Make everyone identify themselves. But that's not actually for protecting children - it's to continue mining even more data, because simply said, data miners have already gotten everything from everyone they could, and the only way this can be tied together even more is by adding your real identity to all that data. Oh and all your adult related browsing too, of course.

And the sentiment won't change until one of these "super duper secure, totally unhackable, totally not collecting your PII with all the rest of your data" companies gets hacked, exposed for data mining to extremes, all through dumping a bunch of politicians' and powerful people's porn habits. You think Noem's husband being revealed as a crossdresser was damaging? Imagine top politicians - especially conservatives - being outed as trans- or bestiality porn watching "degenerates" (putting it in quotes because in my opinion only the latter is problematic, but to conservacucks...), or that they're a prolific CSAM fanfic writer, and so on.

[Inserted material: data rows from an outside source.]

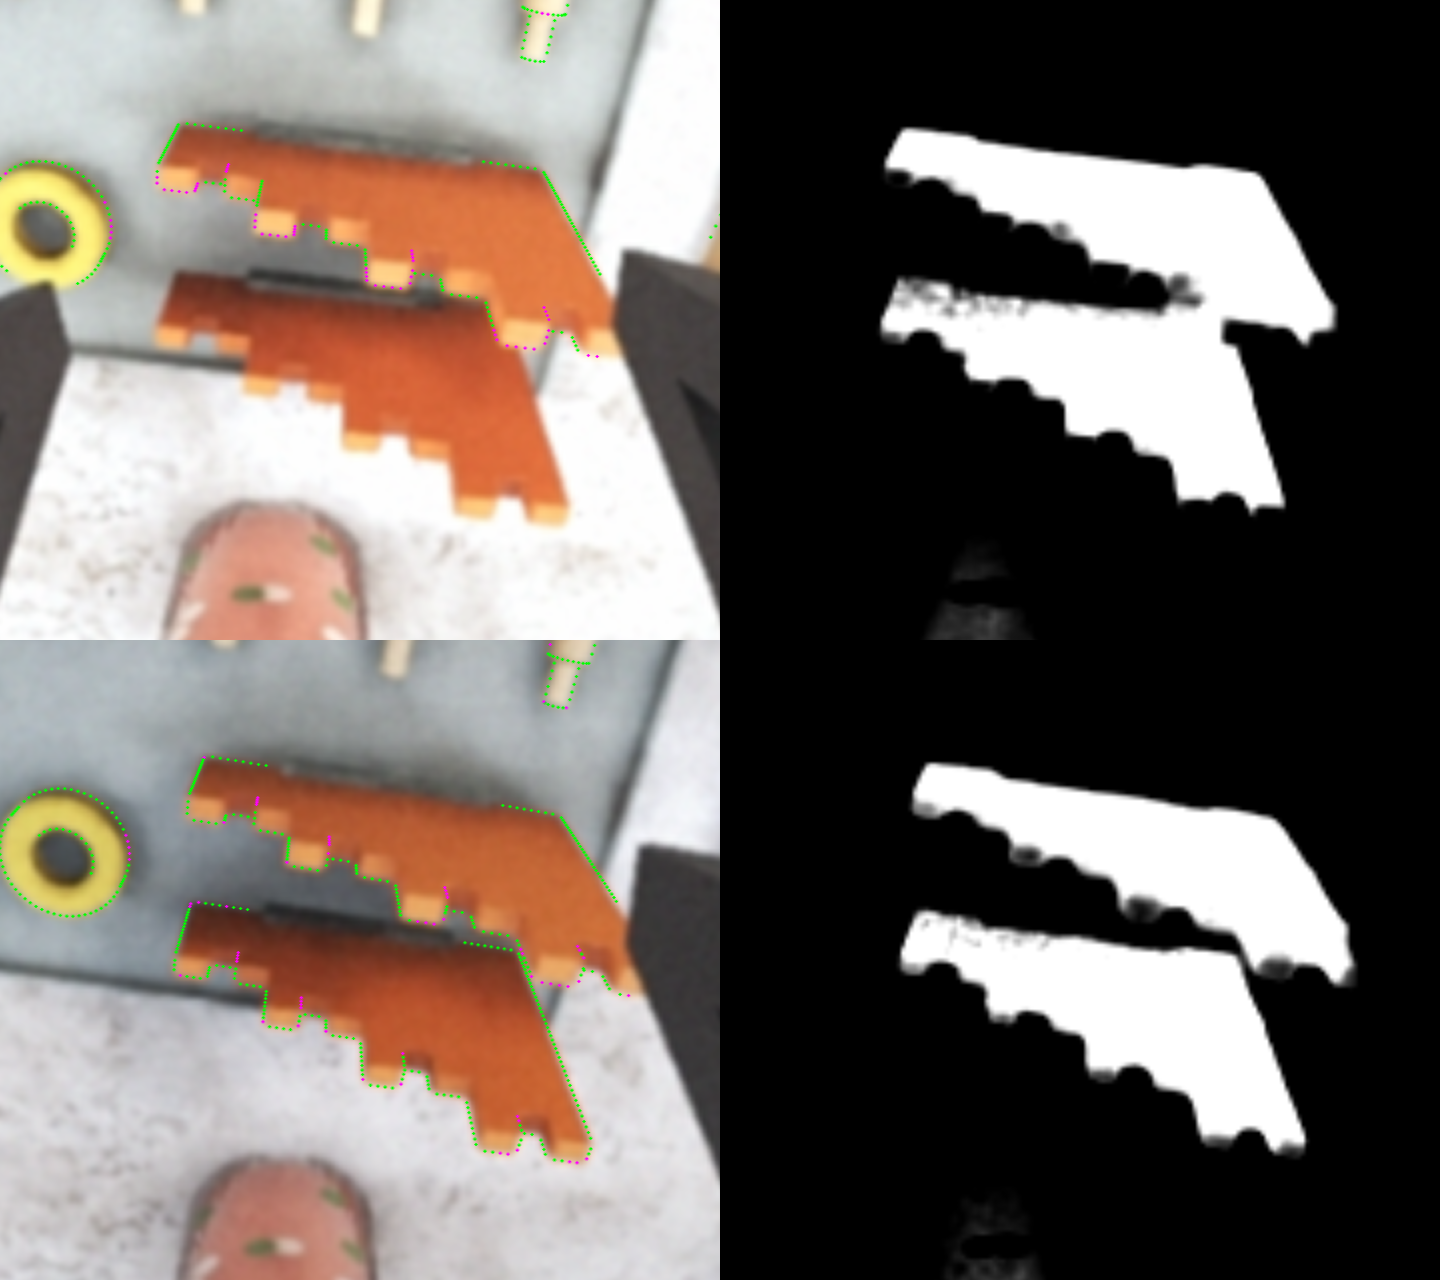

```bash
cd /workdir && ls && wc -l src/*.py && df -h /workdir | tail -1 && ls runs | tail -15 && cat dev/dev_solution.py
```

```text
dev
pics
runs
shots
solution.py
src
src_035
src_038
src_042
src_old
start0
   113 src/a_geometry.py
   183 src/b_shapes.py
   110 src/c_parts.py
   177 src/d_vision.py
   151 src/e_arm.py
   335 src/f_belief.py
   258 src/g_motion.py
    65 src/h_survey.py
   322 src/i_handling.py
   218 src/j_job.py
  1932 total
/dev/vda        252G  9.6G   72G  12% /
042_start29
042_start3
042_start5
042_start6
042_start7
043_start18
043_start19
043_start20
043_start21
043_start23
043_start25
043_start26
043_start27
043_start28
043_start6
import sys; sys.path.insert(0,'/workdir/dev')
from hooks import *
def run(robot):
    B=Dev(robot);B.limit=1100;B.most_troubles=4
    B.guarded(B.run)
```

In my opinion, everyone should have the privacy to browse the kind of (legal) porn they want, without it being shouted out to the world. Or abused by corporations. Privacy is a key element of our lives, and it should be up to each person to decide how much they reveal to anyone. This entire ID enforcement can only end badly. Kids will find a way around it - they already do in the UK, I mean a simple VPN gets around it, and luckily not all governments want to implement this crap - and all it does is expose those who abide by the law, to even more data breaches and such.

[–] RIotingPacifist@lemmy.world 1 points 35 minutes ago

The only way to do this that protects privacy is to accept that, but also parents of young children can just not give them root.